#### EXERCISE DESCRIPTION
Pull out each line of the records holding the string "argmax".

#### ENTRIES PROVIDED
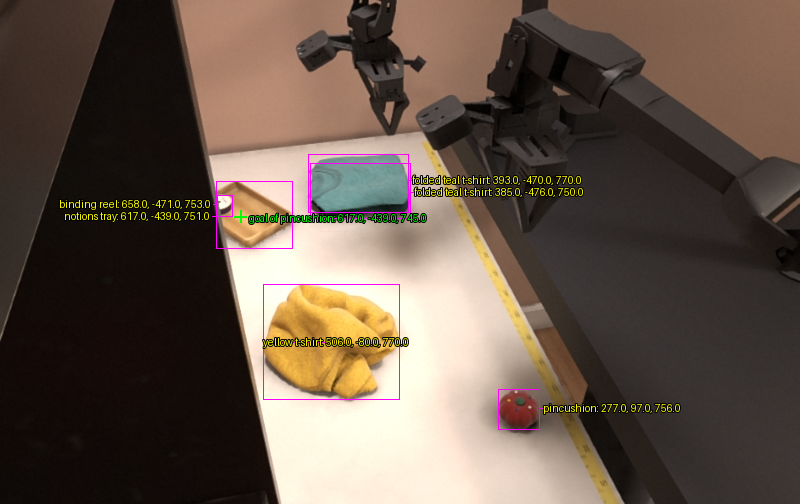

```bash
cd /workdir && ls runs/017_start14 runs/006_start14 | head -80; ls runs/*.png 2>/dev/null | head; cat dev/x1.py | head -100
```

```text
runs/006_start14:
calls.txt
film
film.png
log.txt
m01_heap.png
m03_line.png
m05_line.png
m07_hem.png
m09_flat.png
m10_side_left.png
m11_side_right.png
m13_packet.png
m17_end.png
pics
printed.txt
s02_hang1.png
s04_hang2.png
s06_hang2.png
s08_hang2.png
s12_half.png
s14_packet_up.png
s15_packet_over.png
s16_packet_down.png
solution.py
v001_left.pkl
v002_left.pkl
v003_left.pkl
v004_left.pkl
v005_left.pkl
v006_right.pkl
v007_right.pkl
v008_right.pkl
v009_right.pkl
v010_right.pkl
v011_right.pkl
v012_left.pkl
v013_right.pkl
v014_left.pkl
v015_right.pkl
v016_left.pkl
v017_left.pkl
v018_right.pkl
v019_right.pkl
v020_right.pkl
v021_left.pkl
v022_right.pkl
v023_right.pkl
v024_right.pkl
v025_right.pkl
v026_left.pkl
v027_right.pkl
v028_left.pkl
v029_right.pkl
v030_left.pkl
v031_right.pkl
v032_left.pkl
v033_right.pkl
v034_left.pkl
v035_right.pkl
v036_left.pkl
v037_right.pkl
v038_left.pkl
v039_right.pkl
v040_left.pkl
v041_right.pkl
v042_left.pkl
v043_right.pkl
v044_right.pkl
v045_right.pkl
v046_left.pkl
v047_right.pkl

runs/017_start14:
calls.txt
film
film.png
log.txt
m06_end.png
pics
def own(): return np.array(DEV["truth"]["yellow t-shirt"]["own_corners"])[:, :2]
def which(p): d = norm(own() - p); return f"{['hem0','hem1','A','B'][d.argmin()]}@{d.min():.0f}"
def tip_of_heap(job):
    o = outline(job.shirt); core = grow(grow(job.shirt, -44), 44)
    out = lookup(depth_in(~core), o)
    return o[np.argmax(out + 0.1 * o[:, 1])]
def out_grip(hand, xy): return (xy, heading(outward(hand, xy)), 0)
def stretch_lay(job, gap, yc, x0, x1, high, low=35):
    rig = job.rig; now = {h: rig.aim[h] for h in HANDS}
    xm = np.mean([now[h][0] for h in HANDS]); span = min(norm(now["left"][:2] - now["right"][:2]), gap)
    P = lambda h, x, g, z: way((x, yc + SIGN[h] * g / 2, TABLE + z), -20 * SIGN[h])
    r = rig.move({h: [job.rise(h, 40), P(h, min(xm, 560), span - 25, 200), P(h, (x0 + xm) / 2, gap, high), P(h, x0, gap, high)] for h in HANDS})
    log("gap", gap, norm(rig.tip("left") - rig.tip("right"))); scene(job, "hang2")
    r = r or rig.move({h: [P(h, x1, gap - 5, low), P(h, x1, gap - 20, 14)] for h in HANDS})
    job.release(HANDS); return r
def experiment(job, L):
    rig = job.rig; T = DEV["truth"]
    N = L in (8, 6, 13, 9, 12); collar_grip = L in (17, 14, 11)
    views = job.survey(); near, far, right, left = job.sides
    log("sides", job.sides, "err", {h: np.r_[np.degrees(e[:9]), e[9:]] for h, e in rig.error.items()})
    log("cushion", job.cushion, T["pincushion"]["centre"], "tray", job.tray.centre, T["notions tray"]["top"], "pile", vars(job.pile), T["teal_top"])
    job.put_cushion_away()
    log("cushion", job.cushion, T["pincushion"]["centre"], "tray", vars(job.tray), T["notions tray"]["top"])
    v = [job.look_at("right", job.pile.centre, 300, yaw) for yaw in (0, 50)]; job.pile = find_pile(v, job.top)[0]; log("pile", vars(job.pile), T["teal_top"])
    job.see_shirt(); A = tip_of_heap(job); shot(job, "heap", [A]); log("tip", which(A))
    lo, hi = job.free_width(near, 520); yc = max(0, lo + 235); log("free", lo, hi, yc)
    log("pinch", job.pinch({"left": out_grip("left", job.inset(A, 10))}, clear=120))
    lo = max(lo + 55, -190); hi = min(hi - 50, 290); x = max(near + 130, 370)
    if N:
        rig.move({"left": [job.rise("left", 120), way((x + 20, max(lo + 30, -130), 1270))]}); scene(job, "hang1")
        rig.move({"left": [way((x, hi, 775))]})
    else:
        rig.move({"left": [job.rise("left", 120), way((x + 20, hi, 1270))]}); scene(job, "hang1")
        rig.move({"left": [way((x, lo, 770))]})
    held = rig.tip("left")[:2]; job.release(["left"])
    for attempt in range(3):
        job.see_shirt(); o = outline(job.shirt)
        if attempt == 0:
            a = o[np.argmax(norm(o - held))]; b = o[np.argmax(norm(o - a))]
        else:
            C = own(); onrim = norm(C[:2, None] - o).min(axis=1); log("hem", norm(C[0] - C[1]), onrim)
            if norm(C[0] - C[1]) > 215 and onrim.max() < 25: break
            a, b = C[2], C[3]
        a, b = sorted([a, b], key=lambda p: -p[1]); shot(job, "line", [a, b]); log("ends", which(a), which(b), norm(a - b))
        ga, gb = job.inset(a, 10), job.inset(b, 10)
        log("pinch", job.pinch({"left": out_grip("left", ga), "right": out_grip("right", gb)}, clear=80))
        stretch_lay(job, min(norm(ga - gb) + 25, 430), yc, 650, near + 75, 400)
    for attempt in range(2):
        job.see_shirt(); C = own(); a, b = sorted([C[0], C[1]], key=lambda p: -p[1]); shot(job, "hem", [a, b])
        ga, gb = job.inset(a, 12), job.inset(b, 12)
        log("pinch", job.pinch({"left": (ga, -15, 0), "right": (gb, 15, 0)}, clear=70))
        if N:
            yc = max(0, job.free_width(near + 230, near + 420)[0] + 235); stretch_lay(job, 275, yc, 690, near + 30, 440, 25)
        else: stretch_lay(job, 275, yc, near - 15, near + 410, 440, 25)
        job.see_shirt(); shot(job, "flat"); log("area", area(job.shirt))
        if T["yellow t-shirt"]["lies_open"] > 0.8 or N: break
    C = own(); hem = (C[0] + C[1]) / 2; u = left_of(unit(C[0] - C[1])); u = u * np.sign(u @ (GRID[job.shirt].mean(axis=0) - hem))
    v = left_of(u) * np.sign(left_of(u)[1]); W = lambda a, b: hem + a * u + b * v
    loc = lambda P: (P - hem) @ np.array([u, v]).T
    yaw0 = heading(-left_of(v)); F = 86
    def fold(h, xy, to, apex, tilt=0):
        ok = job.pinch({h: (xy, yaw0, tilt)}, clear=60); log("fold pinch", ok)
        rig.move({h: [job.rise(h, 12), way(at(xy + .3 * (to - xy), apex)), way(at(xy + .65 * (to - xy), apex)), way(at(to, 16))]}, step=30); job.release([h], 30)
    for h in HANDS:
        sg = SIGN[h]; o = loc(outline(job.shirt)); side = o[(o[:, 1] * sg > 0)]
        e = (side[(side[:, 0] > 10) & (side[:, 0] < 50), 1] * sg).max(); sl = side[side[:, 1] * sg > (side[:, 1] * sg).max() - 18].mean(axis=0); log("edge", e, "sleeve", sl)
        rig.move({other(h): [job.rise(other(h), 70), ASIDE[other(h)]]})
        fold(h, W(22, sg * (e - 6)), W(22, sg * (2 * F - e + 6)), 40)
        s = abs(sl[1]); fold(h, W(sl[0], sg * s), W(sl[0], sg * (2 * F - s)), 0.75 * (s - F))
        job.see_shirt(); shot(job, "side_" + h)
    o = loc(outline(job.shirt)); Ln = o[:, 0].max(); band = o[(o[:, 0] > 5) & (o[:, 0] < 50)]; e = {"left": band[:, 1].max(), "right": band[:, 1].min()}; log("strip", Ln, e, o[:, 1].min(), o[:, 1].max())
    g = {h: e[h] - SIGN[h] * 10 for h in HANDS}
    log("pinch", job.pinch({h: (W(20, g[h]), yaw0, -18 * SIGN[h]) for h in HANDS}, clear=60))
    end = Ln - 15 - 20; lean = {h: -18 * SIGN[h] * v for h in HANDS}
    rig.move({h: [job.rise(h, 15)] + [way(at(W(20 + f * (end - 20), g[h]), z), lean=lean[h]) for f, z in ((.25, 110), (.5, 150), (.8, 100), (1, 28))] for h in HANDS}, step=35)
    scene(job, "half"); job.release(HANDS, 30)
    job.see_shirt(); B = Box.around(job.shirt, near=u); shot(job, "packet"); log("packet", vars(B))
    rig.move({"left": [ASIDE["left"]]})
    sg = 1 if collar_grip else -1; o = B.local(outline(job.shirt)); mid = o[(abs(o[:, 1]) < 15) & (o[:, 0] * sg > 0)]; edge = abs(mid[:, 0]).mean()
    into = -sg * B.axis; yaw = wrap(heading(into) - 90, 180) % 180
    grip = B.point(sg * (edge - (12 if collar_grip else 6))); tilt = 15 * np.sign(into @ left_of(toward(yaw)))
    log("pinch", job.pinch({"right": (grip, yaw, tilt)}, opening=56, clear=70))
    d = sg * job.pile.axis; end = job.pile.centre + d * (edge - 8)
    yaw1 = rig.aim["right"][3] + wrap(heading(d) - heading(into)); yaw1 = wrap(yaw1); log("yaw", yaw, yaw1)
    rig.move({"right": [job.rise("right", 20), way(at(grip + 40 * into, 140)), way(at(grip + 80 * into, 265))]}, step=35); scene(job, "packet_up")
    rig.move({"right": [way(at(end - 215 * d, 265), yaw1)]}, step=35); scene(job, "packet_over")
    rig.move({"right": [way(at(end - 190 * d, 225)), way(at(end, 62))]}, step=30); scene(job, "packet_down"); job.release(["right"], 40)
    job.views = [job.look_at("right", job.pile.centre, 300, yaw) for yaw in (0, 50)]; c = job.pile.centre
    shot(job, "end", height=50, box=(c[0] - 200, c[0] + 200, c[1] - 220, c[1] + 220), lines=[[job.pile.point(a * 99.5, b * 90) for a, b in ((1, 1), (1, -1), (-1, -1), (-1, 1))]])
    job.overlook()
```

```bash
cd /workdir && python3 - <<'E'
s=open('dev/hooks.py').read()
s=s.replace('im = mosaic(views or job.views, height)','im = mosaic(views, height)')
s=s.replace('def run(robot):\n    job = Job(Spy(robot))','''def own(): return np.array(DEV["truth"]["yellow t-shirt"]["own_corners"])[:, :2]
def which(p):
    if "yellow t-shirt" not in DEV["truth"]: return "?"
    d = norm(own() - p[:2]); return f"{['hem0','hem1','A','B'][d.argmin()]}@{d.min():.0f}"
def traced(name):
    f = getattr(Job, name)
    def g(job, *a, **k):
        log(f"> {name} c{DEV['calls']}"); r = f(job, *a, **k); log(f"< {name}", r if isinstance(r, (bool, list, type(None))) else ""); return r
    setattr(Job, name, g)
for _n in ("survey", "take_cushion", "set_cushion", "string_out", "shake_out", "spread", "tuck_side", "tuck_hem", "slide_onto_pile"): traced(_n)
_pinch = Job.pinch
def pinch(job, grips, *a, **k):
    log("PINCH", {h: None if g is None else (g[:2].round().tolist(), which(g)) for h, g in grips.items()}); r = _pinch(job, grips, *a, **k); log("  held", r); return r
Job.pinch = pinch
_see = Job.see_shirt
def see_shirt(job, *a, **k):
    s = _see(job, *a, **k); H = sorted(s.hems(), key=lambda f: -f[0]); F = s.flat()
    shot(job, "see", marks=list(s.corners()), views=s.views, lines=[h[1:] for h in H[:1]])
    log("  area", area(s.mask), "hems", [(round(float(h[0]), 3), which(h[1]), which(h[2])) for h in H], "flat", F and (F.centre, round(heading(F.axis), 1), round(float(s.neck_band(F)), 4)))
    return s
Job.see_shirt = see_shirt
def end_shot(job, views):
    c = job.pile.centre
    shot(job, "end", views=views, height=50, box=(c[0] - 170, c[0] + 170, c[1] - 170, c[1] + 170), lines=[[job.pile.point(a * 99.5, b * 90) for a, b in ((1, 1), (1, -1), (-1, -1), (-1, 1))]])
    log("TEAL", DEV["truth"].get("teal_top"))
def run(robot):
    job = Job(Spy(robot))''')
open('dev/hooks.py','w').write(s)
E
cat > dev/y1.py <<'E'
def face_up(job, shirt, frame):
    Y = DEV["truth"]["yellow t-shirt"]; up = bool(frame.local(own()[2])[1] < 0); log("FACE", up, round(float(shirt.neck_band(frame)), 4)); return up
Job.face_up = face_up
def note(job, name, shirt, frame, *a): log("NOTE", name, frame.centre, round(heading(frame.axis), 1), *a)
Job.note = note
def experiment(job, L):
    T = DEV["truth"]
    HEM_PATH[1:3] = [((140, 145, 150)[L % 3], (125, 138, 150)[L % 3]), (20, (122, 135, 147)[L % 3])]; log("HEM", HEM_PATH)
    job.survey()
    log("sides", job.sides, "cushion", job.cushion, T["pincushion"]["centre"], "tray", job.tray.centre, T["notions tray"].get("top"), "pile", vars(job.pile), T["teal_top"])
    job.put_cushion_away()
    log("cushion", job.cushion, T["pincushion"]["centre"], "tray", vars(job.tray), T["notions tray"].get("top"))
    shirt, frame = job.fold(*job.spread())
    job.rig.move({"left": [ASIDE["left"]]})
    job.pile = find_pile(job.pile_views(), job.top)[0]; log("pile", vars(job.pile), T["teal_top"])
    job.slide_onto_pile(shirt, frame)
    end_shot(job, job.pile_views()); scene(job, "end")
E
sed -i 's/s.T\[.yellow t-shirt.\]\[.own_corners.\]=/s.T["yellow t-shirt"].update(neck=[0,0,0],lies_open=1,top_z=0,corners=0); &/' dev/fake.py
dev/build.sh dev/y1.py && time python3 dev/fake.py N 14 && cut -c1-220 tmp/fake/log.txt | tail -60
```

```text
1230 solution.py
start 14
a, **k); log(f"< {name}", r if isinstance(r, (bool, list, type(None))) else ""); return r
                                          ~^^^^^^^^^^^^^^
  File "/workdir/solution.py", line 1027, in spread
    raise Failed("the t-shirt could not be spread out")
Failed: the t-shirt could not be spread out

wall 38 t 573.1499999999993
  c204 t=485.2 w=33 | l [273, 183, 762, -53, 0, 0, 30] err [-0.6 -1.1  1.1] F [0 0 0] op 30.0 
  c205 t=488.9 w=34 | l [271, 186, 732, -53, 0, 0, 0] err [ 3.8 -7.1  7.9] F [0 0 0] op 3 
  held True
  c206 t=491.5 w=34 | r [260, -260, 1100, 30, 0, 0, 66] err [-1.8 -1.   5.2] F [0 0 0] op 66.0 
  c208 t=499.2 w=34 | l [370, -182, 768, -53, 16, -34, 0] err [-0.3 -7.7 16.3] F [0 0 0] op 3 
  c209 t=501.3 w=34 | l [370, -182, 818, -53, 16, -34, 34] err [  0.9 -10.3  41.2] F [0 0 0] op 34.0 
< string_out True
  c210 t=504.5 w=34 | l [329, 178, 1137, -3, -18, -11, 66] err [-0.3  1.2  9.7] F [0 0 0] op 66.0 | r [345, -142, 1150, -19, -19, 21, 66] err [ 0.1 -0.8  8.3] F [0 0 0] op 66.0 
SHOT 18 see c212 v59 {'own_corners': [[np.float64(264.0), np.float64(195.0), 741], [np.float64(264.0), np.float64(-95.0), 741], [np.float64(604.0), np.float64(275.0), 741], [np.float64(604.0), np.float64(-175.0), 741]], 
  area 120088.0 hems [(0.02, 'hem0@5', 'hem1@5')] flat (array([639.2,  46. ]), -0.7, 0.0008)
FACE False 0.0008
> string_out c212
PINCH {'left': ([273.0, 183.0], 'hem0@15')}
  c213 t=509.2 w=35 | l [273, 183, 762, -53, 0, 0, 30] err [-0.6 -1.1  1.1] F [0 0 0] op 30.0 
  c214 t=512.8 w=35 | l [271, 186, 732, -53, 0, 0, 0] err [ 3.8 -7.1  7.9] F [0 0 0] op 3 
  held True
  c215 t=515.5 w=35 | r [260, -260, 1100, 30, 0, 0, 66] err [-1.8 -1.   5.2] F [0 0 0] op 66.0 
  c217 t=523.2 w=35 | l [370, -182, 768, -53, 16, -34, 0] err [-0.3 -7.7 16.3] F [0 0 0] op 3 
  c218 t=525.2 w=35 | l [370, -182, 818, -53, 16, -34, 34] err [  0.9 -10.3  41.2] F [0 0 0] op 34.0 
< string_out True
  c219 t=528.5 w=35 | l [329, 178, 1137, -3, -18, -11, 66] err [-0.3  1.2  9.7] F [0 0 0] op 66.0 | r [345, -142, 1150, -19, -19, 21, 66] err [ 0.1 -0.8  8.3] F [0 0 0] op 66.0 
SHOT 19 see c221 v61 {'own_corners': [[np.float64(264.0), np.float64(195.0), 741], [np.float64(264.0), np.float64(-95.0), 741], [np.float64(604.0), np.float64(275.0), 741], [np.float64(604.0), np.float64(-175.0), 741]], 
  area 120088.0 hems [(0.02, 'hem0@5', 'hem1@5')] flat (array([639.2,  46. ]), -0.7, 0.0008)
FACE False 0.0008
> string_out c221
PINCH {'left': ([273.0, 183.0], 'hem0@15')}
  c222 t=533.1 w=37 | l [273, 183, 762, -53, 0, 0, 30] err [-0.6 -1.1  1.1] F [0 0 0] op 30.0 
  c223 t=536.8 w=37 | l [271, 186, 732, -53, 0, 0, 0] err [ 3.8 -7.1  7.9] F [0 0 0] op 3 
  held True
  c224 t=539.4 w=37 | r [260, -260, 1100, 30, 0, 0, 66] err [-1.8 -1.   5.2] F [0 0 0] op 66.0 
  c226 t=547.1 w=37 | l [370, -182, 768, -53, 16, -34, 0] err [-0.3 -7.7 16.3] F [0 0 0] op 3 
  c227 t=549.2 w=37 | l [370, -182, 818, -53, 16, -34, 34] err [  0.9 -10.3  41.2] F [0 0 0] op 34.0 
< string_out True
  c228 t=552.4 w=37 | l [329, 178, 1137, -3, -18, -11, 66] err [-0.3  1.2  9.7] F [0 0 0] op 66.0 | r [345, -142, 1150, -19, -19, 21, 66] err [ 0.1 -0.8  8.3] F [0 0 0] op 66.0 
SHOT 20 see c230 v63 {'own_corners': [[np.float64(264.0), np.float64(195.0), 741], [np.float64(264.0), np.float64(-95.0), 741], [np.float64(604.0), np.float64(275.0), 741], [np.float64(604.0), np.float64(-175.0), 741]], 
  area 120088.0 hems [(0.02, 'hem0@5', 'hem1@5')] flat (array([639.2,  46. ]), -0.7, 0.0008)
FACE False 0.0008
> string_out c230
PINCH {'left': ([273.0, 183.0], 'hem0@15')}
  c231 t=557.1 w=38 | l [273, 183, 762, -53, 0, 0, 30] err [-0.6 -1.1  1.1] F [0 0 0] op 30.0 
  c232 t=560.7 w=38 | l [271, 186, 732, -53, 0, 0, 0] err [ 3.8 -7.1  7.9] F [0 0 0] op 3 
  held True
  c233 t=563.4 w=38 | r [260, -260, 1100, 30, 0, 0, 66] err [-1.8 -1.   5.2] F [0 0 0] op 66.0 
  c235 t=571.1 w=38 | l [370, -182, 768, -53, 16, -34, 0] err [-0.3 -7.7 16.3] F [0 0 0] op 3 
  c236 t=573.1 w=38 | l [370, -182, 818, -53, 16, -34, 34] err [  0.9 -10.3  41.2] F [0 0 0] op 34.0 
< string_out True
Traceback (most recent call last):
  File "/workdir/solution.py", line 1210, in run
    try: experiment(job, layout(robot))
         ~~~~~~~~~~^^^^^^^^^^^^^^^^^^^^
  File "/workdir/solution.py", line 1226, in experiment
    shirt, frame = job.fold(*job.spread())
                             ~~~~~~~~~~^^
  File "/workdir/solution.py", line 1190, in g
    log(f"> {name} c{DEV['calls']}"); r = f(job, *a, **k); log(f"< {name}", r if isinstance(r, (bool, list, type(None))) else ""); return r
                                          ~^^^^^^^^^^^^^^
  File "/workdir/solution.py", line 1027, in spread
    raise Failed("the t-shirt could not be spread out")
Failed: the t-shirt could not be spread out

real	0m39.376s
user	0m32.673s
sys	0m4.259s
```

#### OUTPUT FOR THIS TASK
    return o[np.argmax(out + 0.1 * o[:, 1])]
            a = o[np.argmax(norm(o - held))]; b = o[np.argmax(norm(o - a))]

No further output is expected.